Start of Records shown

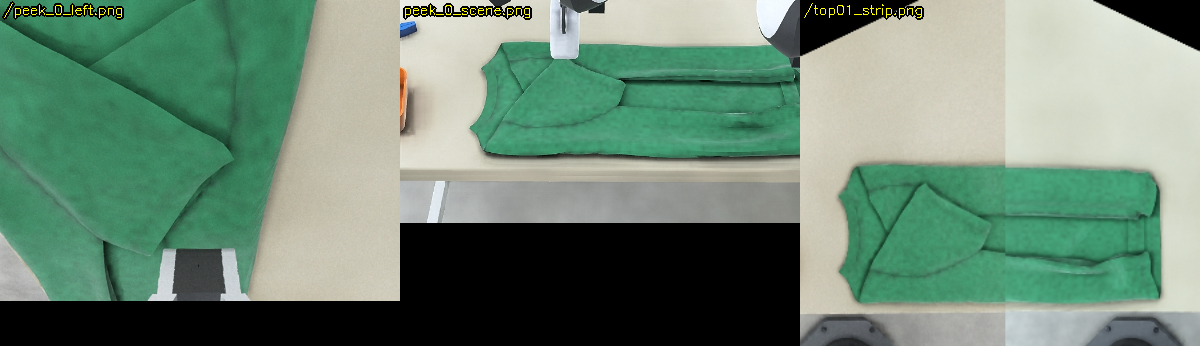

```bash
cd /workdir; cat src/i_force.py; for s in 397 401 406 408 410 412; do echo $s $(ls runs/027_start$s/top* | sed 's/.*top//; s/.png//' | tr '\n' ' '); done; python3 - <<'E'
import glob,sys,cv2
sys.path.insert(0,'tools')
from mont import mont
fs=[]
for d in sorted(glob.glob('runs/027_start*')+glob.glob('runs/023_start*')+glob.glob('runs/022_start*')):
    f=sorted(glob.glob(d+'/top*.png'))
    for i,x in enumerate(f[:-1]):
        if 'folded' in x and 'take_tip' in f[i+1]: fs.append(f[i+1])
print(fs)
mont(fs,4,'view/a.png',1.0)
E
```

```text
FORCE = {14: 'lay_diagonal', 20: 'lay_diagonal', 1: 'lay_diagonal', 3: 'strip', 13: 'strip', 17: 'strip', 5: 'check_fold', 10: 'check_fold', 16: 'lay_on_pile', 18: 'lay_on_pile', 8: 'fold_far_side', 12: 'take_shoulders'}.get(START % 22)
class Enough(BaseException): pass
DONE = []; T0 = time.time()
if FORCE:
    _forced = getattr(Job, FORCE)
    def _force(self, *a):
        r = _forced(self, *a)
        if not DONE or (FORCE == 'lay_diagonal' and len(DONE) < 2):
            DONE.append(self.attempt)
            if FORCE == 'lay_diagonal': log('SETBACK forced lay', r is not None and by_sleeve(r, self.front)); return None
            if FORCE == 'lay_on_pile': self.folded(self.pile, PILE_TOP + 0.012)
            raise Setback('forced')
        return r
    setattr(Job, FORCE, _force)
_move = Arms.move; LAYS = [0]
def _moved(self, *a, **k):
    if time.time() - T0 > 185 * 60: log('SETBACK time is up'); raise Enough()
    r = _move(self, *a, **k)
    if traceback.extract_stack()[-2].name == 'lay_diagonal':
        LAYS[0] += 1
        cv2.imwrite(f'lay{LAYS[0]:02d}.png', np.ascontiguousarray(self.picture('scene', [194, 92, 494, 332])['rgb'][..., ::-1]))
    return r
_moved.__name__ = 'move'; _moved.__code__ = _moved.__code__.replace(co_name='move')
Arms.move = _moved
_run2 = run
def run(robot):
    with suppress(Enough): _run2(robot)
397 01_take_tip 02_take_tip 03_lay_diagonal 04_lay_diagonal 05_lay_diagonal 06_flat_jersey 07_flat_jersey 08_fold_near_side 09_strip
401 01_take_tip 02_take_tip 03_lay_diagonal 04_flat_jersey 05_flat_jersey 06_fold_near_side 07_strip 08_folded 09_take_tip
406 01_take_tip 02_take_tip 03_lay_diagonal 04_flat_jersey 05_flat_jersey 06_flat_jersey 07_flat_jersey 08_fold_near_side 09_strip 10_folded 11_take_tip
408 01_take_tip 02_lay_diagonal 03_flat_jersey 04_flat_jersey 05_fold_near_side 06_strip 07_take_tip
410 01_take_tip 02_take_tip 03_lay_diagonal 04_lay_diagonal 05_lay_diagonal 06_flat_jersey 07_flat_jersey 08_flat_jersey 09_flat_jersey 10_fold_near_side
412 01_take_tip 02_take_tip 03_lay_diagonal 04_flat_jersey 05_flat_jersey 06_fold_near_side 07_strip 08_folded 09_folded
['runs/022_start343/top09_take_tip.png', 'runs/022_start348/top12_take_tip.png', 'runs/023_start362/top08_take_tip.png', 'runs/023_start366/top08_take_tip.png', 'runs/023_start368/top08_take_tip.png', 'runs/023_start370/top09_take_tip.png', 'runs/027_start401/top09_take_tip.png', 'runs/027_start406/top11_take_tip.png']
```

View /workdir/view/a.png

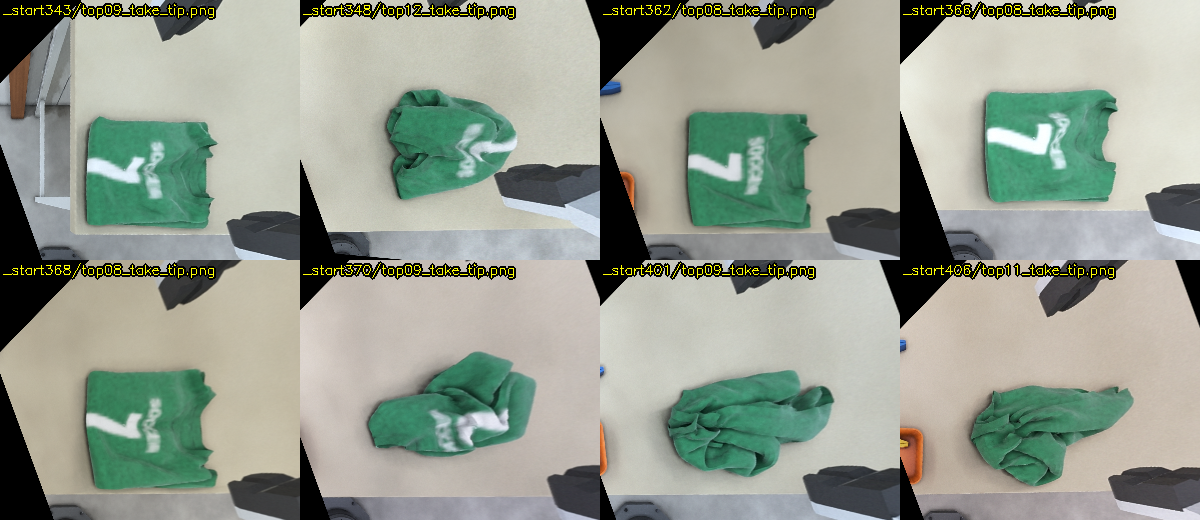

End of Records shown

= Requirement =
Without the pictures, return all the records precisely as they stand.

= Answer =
```bash
cd /workdir; cat src/i_force.py; for s in 397 401 406 408 410 412; do echo $s $(ls runs/027_start$s/top* | sed 's/.*top//; s/.png//' | tr '\n' ' '); done; python3 - <<'E'
import glob,sys,cv2
sys.path.insert(0,'tools')
from mont import mont
fs=[]
for d in sorted(glob.glob('runs/027_start*')+glob.glob('runs/023_start*')+glob.glob('runs/022_start*')):
    f=sorted(glob.glob(d+'/top*.png'))
    for i,x in enumerate(f[:-1]):
        if 'folded' in x and 'take_tip' in f[i+1]: fs.append(f[i+1])
print(fs)
mont(fs,4,'view/a.png',1.0)
E
```

```text
FORCE = {14: 'lay_diagonal', 20: 'lay_diagonal', 1: 'lay_diagonal', 3: 'strip', 13: 'strip', 17: 'strip', 5: 'check_fold', 10: 'check_fold', 16: 'lay_on_pile', 18: 'lay_on_pile', 8: 'fold_far_side', 12: 'take_shoulders'}.get(START % 22)
class Enough(BaseException): pass
DONE = []; T0 = time.time()
if FORCE:
    _forced = getattr(Job, FORCE)
    def _force(self, *a):
        r = _forced(self, *a)
        if not DONE or (FORCE == 'lay_diagonal' and len(DONE) < 2):
            DONE.append(self.attempt)
            if FORCE == 'lay_diagonal': log('SETBACK forced lay', r is not None and by_sleeve(r, self.front)); return None
            if FORCE == 'lay_on_pile': self.folded(self.pile, PILE_TOP + 0.012)
            raise Setback('forced')
        return r
    setattr(Job, FORCE, _force)
_move = Arms.move; LAYS = [0]
def _moved(self, *a, **k):
    if time.time() - T0 > 185 * 60: log('SETBACK time is up'); raise Enough()
    r = _move(self, *a, **k)
    if traceback.extract_stack()[-2].name == 'lay_diagonal':
        LAYS[0] += 1
        cv2.imwrite(f'lay{LAYS[0]:02d}.png', np.ascontiguousarray(self.picture('scene', [194, 92, 494, 332])['rgb'][..., ::-1]))
    return r
_moved.__name__ = 'move'; _moved.__code__ = _moved.__code__.replace(co_name='move')
Arms.move = _moved
_run2 = run
def run(robot):
    with suppress(Enough): _run2(robot)
397 01_take_tip 02_take_tip 03_lay_diagonal 04_lay_diagonal 05_lay_diagonal 06_flat_jersey 07_flat_jersey 08_fold_near_side 09_strip
401 01_take_tip 02_take_tip 03_lay_diagonal 04_flat_jersey 05_flat_jersey 06_fold_near_side 07_strip 08_folded 09_take_tip
406 01_take_tip 02_take_tip 03_lay_diagonal 04_flat_jersey 05_flat_jersey 06_flat_jersey 07_flat_jersey 08_fold_near_side 09_strip 10_folded 11_take_tip
408 01_take_tip 02_lay_diagonal 03_flat_jersey 04_flat_jersey 05_fold_near_side 06_strip 07_take_tip
410 01_take_tip 02_take_tip 03_lay_diagonal 04_lay_diagonal 05_lay_diagonal 06_flat_jersey 07_flat_jersey 08_flat_jersey 09_flat_jersey 10_fold_near_side
412 01_take_tip 02_take_tip 03_lay_diagonal 04_flat_jersey 05_flat_jersey 06_fold_near_side 07_strip 08_folded 09_folded
['runs/022_start343/top09_take_tip.png', 'runs/022_start348/top12_take_tip.png', 'runs/023_start362/top08_take_tip.png', 'runs/023_start366/top08_take_tip.png', 'runs/023_start368/top08_take_tip.png', 'runs/023_start370/top09_take_tip.png', 'runs/027_start401/top09_take_tip.png', 'runs/027_start406/top11_take_tip.png']
```

View /workdir/view/a.png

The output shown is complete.